Coinbase plans to go public on Wednesday, and as there always is when a company gets valued at an incredible number, the stories shared by those involved are epic.
Coinbase co-founder Fred Ehrsam, who started the company with current CEO Brian Armstrong in 2012, stayed on as president until 2017 and is still on the board, shared a brief story on Twitter on Wednesday morning.
“When Brian Armstrong and I started Coinbase in 2012, a Bitcoin was worth $6 and only known by a few nerds on the internet. Bitcoin was the crazy idea that the world could have a digital money for everyone.
“Coinbase had one mission: to make crypto easy to use. Beginnings were not glamorous. Coinbase launched out of a two bedroom apartment we shared with another company. We were far from conventional.

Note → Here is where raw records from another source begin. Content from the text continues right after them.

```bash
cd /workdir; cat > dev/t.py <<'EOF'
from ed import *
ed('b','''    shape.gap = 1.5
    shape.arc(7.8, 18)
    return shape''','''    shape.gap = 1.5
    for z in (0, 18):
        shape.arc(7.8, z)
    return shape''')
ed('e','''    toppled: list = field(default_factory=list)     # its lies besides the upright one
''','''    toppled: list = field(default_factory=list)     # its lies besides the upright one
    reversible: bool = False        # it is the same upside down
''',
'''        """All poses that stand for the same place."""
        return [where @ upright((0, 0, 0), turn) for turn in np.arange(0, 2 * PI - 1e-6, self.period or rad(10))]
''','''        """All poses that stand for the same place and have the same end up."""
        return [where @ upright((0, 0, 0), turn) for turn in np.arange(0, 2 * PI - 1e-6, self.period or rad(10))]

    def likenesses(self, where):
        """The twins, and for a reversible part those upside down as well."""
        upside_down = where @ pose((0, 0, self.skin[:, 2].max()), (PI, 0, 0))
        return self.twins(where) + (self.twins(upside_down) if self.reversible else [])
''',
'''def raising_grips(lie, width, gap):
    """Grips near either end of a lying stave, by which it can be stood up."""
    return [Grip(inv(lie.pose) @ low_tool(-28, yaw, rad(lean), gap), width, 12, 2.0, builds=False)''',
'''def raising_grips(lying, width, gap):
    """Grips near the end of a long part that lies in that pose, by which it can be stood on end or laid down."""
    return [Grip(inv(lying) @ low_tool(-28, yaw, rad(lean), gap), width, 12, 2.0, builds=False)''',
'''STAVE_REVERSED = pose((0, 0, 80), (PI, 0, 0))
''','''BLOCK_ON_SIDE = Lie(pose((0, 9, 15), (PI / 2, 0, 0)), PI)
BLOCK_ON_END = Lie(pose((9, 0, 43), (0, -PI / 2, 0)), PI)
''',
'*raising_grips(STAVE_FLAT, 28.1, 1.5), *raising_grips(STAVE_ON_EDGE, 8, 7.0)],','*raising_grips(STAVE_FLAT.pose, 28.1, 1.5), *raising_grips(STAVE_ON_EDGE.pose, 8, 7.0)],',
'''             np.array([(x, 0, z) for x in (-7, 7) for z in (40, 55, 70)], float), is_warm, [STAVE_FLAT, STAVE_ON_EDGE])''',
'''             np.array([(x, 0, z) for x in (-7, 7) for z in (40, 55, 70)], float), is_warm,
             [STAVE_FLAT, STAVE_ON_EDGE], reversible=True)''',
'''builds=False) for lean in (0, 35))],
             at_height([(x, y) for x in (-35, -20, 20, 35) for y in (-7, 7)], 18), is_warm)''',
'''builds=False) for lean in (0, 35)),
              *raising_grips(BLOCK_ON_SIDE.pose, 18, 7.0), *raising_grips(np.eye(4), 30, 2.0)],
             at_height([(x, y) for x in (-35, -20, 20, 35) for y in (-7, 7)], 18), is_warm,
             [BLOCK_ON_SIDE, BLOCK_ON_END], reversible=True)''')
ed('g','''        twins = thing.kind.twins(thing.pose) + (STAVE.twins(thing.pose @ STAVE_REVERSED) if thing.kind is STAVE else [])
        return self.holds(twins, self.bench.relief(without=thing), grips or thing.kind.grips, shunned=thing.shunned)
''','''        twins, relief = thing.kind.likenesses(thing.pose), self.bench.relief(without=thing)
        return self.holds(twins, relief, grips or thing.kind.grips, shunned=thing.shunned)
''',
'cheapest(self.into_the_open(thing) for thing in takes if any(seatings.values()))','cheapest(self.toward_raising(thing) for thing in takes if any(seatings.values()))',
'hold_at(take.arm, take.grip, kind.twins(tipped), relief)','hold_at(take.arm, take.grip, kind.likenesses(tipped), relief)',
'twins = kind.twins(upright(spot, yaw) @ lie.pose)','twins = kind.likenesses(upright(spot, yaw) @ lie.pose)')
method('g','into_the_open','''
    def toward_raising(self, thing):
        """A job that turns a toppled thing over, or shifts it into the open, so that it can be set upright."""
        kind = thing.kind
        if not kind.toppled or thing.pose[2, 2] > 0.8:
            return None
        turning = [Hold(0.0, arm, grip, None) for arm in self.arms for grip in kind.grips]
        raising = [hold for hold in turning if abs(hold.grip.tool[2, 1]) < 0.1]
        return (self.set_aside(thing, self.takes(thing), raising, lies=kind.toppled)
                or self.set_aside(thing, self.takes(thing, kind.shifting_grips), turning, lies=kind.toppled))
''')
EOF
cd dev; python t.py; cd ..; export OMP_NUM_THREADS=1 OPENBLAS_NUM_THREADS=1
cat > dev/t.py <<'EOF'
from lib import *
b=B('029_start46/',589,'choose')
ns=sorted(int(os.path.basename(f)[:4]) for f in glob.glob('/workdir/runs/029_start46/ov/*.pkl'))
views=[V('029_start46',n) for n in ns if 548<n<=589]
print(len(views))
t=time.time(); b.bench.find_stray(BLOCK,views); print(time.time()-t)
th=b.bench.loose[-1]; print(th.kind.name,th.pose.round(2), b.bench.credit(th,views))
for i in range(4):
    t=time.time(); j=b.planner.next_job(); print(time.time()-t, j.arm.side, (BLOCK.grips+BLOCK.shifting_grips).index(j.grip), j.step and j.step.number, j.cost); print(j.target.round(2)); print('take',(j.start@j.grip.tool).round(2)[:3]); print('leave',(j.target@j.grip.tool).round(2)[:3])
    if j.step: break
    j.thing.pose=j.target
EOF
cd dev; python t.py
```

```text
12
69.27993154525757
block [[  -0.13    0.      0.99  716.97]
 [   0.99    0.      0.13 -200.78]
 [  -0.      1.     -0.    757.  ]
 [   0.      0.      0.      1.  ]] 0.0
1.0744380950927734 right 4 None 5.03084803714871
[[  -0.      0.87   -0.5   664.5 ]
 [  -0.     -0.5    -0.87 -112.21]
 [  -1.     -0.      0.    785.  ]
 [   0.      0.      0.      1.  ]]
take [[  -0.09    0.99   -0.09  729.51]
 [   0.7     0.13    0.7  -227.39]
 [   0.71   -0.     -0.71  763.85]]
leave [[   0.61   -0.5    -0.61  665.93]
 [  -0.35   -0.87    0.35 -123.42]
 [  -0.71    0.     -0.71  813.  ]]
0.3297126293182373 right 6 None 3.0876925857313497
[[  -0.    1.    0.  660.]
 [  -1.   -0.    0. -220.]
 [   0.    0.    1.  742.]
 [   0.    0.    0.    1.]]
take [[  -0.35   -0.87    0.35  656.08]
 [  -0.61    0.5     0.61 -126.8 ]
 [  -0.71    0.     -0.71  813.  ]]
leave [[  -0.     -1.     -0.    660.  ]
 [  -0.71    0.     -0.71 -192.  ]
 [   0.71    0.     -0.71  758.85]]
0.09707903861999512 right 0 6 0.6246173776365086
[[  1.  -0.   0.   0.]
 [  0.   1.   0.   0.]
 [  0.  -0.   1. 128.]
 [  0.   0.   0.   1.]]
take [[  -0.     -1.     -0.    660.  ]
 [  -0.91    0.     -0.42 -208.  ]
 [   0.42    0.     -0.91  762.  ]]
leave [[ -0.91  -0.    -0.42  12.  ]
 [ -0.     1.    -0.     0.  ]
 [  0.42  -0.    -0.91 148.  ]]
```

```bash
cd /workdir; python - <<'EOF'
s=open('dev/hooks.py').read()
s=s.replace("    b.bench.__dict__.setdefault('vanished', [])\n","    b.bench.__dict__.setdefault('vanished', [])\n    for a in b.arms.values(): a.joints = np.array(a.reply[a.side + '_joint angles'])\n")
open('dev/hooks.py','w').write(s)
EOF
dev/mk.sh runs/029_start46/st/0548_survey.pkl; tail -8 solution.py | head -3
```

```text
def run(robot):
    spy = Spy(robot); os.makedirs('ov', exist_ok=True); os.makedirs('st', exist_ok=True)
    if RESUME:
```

“For our first hire, we selected a whip smart fanatical lumberjack over a Google manager. Over time, crypto grew, and so did the company. A simple Bitcoin wallet evolved into individual and institutional products to support a blossoming cryptoeconomy. (Two) nerds who met on the internet (yes, Brian Armstrong and I met on Reddit turned into a company of 1000+.
“There was serious hardship. In the 3 years between 2014 and 2017, the outside world thought crypto was dead. Over a third of employees left.”
When trading opens on Wednesday afternoon, Ehrsam’s shares will be worth more than $2 billion and Armstrong’s will top $15 billion.
There are also stories of brutal near misses like Sahil Lavingia’s story.
Lavingia, the CEO and founder of Gumroad, which sells products by creators directly to consumers, shared a story of Armstrong approaching him early on in the Coinbase process to discuss creating the company.
In 2011 with Bitcoin worth roughly a dollar, Lavingia passed on Armstrong’s idea of starting a crypto company together.
Found the original email: “I'm coding on a project in digital currencies right now which I'll be applying to YC with in the next batch.” pic.twitter.com/84TlHKKJYS
— Sahil (@shl) April 14, 2021
Coinbase is expected to open on the Nasdaq at about $360 per share on Wednesday afternoon.
Fittingly, Ehrsam finished his thread with a note to the one who seemingly started it all.
“Thank you Satoshi, whoever you are.”